He showed similar differences to them in the other views and then told John Christie that he could confirm to the coroner that the remains were not those of Albert Barnes.

‘I’ll send him a written report as soon as we can get the blood groups done. Any joy with finding what Barnes’s blood group was?’

For reply, Christie opened the folder he was carrying and produced a sheet of paper. ‘I copied this from the pathology lab records. For some reason, the report form wasn’t stuck into his ward notes.’

Richard took the sheet and looked at it, then handed it to Angela.

‘“Albert John Barnes – Group A, Rhesus Positive”,’ she quoted. ‘Well, that’s the second most common in Britain. Thank heaven the bones were more unique.’

By later that day, Angela had determined that the remains were Group O Rhesus Positive, the first most common. Though Richard had had little doubt that the bones were not those of Albert, it was nice to have further cast-iron confirmation to give the coroner and Edward Lethbridge.

He phoned Brian Meredith at the end of the afternoon and told him of the findings. The coroner was not very enthusiastic about the news, but accepted the truth stoically.

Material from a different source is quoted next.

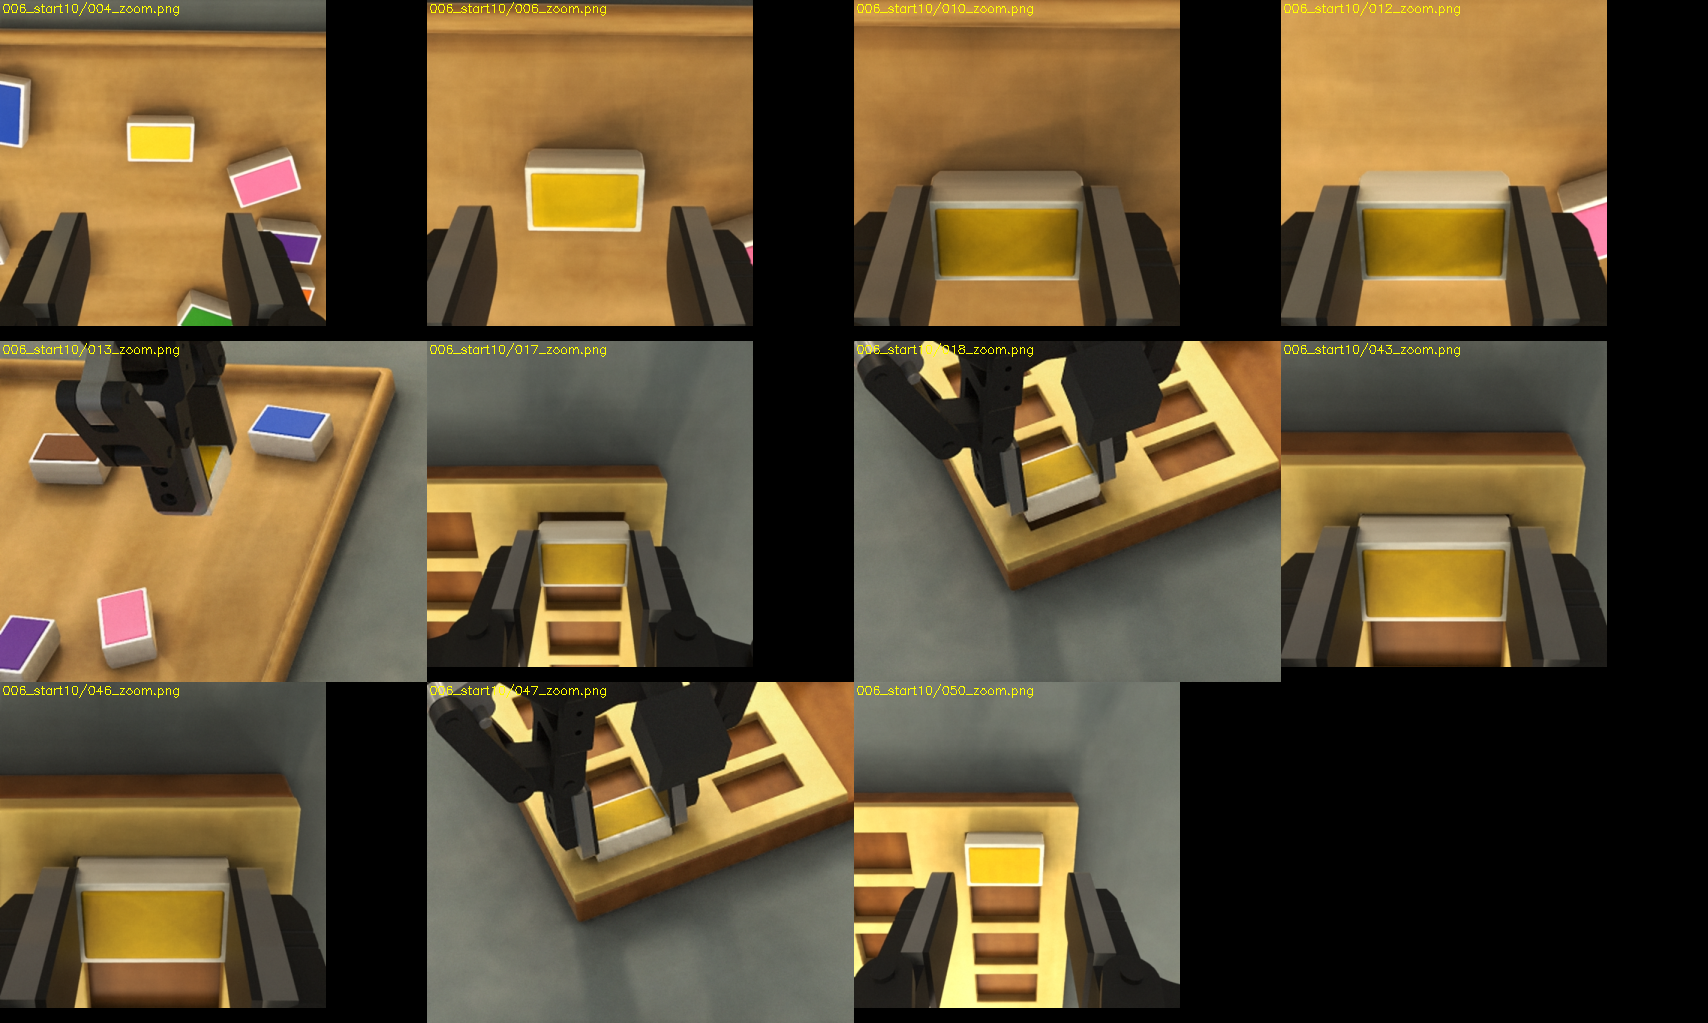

‘Now I’ve got to tell the wife and reopen the inquest. She’ll make a bloody fuss, no doubt, but I’ll get John Christie to have a word in her ear about giving misleading evidence, as she must have known that the ring and the watch didn’t belong to her husband.’

‘What about Albert’s death certificate?’ asked Pryor, out of curiosity. ‘For all we know, he might be living in Birmingham with a fancy woman. He may not know that he’s supposed to be dead!’

He could hear Meredith’s sigh over the phone. ‘It’ll be a bureaucratic nightmare, getting that annulled. I had a clerical error once before that gave the wrong name and it took weeks for the Registrar and Somerset House in London to sort it out!’

With the coroner’s permission, he next rang the solicitor in Lydney to tell him of the result and again he was not as overjoyed as Richard might have expected.

‘Mrs Oldfield will get straight on the warpath now!’ he forecast. ‘She’ll strain every nerve to prove that those remains are of her precious nephew. I expect she’ll want me to carry on retaining you and Mr Mitchell to pitch in with the investigation.’

Even the prospect of a further fee was not all that attract-ive to Richard, if it meant running around at the behest of that autocratic old woman.

‘I can’t see where we could even begin, given that we don’t have any physical details of this Anthony Oldfield,’ he protested. ‘If anyone can chase it up, it must be Trevor Mitchell. Perhaps he can somehow trace the chap’s movements after he left home.’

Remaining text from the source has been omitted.